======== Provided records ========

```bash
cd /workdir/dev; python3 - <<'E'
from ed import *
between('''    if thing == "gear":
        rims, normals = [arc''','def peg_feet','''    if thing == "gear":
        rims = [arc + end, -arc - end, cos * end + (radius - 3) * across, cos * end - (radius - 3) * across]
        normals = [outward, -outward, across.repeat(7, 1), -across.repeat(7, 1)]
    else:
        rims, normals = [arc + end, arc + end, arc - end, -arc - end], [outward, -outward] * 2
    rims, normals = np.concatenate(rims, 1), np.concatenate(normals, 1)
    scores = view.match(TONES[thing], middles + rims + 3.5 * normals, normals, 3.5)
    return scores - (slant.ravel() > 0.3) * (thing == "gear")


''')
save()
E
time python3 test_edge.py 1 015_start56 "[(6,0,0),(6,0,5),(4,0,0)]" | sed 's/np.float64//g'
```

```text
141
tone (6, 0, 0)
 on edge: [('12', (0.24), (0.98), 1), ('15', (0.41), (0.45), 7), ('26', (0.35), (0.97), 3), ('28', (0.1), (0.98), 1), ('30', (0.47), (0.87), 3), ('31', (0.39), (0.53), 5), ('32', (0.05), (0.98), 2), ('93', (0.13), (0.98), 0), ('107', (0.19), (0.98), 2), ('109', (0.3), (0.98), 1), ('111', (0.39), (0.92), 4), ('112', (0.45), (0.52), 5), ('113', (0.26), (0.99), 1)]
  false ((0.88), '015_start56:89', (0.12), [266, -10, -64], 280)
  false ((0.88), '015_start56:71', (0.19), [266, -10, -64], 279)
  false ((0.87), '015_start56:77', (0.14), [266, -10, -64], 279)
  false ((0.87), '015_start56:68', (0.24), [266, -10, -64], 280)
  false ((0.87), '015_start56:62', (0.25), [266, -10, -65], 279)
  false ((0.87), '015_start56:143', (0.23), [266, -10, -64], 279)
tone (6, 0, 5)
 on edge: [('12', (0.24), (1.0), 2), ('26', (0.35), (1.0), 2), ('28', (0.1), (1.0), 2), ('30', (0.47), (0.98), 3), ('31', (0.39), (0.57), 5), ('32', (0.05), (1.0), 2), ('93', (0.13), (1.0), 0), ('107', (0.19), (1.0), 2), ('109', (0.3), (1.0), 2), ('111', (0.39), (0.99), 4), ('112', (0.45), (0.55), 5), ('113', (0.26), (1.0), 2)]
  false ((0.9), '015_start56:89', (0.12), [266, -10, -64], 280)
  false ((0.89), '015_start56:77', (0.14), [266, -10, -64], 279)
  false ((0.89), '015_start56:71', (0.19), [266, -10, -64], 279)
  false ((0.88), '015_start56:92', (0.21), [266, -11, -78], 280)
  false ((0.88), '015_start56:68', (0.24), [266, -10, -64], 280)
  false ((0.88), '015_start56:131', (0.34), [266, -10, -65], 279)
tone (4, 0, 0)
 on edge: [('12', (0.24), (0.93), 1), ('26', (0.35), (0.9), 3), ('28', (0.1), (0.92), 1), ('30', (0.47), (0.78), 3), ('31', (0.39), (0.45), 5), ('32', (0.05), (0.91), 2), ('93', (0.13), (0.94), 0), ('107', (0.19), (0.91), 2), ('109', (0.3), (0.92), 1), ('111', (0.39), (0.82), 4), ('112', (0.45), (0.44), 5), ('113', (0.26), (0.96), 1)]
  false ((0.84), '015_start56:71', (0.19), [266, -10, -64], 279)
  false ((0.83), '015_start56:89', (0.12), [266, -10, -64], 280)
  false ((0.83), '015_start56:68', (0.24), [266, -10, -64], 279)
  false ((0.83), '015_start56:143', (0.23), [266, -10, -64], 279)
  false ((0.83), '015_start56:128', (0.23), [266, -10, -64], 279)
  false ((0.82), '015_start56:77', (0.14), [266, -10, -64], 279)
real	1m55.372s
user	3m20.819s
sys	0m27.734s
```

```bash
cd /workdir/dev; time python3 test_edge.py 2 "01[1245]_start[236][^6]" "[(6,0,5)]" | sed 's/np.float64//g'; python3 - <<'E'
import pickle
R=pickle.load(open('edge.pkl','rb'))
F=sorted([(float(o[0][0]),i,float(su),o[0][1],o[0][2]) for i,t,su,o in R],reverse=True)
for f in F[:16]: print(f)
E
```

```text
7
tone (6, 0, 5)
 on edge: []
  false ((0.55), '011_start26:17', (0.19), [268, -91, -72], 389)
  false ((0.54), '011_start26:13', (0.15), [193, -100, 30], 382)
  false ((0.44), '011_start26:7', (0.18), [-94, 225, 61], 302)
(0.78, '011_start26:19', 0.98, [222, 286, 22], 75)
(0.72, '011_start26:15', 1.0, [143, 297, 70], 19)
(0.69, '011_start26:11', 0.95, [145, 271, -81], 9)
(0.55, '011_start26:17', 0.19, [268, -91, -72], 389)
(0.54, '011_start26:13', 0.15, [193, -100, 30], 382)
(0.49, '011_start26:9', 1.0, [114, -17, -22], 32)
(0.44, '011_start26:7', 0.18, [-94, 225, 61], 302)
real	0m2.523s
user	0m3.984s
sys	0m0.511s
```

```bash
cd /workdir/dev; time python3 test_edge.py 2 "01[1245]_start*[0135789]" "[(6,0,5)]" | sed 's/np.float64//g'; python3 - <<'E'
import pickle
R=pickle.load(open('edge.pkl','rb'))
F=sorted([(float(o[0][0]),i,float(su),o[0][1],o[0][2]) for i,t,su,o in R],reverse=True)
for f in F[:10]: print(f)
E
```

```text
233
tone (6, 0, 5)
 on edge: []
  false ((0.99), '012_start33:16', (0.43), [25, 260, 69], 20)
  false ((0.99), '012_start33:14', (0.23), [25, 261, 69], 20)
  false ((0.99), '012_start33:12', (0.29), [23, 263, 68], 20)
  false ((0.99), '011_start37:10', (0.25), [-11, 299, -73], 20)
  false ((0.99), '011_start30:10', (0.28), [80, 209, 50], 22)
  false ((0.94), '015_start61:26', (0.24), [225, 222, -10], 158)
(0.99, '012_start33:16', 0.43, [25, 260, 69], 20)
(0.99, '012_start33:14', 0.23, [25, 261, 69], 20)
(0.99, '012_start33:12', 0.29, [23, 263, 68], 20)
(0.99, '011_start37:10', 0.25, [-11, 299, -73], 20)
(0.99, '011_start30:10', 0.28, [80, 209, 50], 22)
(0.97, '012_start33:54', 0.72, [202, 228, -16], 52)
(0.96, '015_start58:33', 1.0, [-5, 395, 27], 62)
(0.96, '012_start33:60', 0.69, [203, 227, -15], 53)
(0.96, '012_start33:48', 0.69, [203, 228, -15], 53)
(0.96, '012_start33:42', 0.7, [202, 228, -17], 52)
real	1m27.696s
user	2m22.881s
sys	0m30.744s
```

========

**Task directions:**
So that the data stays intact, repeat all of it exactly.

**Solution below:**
```bash
cd /workdir/dev; python3 - <<'E'
from ed import *
between('''    if thing == "gear":
        rims, normals = [arc''','def peg_feet','''    if thing == "gear":
        rims = [arc + end, -arc - end, cos * end + (radius - 3) * across, cos * end - (radius - 3) * across]
        normals = [outward, -outward, across.repeat(7, 1), -across.repeat(7, 1)]
    else:
        rims, normals = [arc + end, arc + end, arc - end, -arc - end], [outward, -outward] * 2
    rims, normals = np.concatenate(rims, 1), np.concatenate(normals, 1)
    scores = view.match(TONES[thing], middles + rims + 3.5 * normals, normals, 3.5)
    return scores - (slant.ravel() > 0.3) * (thing == "gear")


''')
save()
E
time python3 test_edge.py 1 015_start56 "[(6,0,0),(6,0,5),(4,0,0)]" | sed 's/np.float64//g'
```

```text
141
tone (6, 0, 0)
 on edge: [('12', (0.24), (0.98), 1), ('15', (0.41), (0.45), 7), ('26', (0.35), (0.97), 3), ('28', (0.1), (0.98), 1), ('30', (0.47), (0.87), 3), ('31', (0.39), (0.53), 5), ('32', (0.05), (0.98), 2), ('93', (0.13), (0.98), 0), ('107', (0.19), (0.98), 2), ('109', (0.3), (0.98), 1), ('111', (0.39), (0.92), 4), ('112', (0.45), (0.52), 5), ('113', (0.26), (0.99), 1)]
  false ((0.88), '015_start56:89', (0.12), [266, -10, -64], 280)
  false ((0.88), '015_start56:71', (0.19), [266, -10, -64], 279)
  false ((0.87), '015_start56:77', (0.14), [266, -10, -64], 279)
  false ((0.87), '015_start56:68', (0.24), [266, -10, -64], 280)
  false ((0.87), '015_start56:62', (0.25), [266, -10, -65], 279)
  false ((0.87), '015_start56:143', (0.23), [266, -10, -64], 279)
tone (6, 0, 5)
 on edge: [('12', (0.24), (1.0), 2), ('26', (0.35), (1.0), 2), ('28', (0.1), (1.0), 2), ('30', (0.47), (0.98), 3), ('31', (0.39), (0.57), 5), ('32', (0.05), (1.0), 2), ('93', (0.13), (1.0), 0), ('107', (0.19), (1.0), 2), ('109', (0.3), (1.0), 2), ('111', (0.39), (0.99), 4), ('112', (0.45), (0.55), 5), ('113', (0.26), (1.0), 2)]
  false ((0.9), '015_start56:89', (0.12), [266, -10, -64], 280)
  false ((0.89), '015_start56:77', (0.14), [266, -10, -64], 279)
  false ((0.89), '015_start56:71', (0.19), [266, -10, -64], 279)
  false ((0.88), '015_start56:92', (0.21), [266, -11, -78], 280)
  false ((0.88), '015_start56:68', (0.24), [266, -10, -64], 280)
  false ((0.88), '015_start56:131', (0.34), [266, -10, -65], 279)
tone (4, 0, 0)
 on edge: [('12', (0.24), (0.93), 1), ('26', (0.35), (0.9), 3), ('28', (0.1), (0.92), 1), ('30', (0.47), (0.78), 3), ('31', (0.39), (0.45), 5), ('32', (0.05), (0.91), 2), ('93', (0.13), (0.94), 0), ('107', (0.19), (0.91), 2), ('109', (0.3), (0.92), 1), ('111', (0.39), (0.82), 4), ('112', (0.45), (0.44), 5), ('113', (0.26), (0.96), 1)]
  false ((0.84), '015_start56:71', (0.19), [266, -10, -64], 279)
  false ((0.83), '015_start56:89', (0.12), [266, -10, -64], 280)
  false ((0.83), '015_start56:68', (0.24), [266, -10, -64], 279)
  false ((0.83), '015_start56:143', (0.23), [266, -10, -64], 279)
  false ((0.83), '015_start56:128', (0.23), [266, -10, -64], 279)
  false ((0.82), '015_start56:77', (0.14), [266, -10, -64], 279)
real	1m55.372s
user	3m20.819s
sys	0m27.734s
```

```bash
cd /workdir/dev; time python3 test_edge.py 2 "01[1245]_start[236][^6]" "[(6,0,5)]" | sed 's/np.float64//g'; python3 - <<'E'
import pickle
R=pickle.load(open('edge.pkl','rb'))
F=sorted([(float(o[0][0]),i,float(su),o[0][1],o[0][2]) for i,t,su,o in R],reverse=True)
for f in F[:16]: print(f)
E
```

```text
7
tone (6, 0, 5)
 on edge: []
  false ((0.55), '011_start26:17', (0.19), [268, -91, -72], 389)
  false ((0.54), '011_start26:13', (0.15), [193, -100, 30], 382)
  false ((0.44), '011_start26:7', (0.18), [-94, 225, 61], 302)
(0.78, '011_start26:19', 0.98, [222, 286, 22], 75)
(0.72, '011_start26:15', 1.0, [143, 297, 70], 19)
(0.69, '011_start26:11', 0.95, [145, 271, -81], 9)
(0.55, '011_start26:17', 0.19, [268, -91, -72], 389)
(0.54, '011_start26:13', 0.15, [193, -100, 30], 382)
(0.49, '011_start26:9', 1.0, [114, -17, -22], 32)
(0.44, '011_start26:7', 0.18, [-94, 225, 61], 302)
real	0m2.523s
user	0m3.984s
sys	0m0.511s
```

```bash
cd /workdir/dev; time python3 test_edge.py 2 "01[1245]_start*[0135789]" "[(6,0,5)]" | sed 's/np.float64//g'; python3 - <<'E'
import pickle
R=pickle.load(open('edge.pkl','rb'))
F=sorted([(float(o[0][0]),i,float(su),o[0][1],o[0][2]) for i,t,su,o in R],reverse=True)
for f in F[:10]: print(f)
E
```

```text
233
tone (6, 0, 5)
 on edge: []
  false ((0.99), '012_start33:16', (0.43), [25, 260, 69], 20)
  false ((0.99), '012_start33:14', (0.23), [25, 261, 69], 20)
  false ((0.99), '012_start33:12', (0.29), [23, 263, 68], 20)
  false ((0.99), '011_start37:10', (0.25), [-11, 299, -73], 20)
  false ((0.99), '011_start30:10', (0.28), [80, 209, 50], 22)
  false ((0.94), '015_start61:26', (0.24), [225, 222, -10], 158)
(0.99, '012_start33:16', 0.43, [25, 260, 69], 20)
(0.99, '012_start33:14', 0.23, [25, 261, 69], 20)
(0.99, '012_start33:12', 0.29, [23, 263, 68], 20)
(0.99, '011_start37:10', 0.25, [-11, 299, -73], 20)
(0.99, '011_start30:10', 0.28, [80, 209, 50], 22)
(0.97, '012_start33:54', 0.72, [202, 228, -16], 52)
(0.96, '015_start58:33', 1.0, [-5, 395, 27], 62)
(0.96, '012_start33:60', 0.69, [203, 227, -15], 53)
(0.96, '012_start33:48', 0.69, [203, 228, -15], 53)
(0.96, '012_start33:42', 0.7, [202, 228, -17], 52)
real	1m27.696s
user	2m22.881s
sys	0m30.744s
```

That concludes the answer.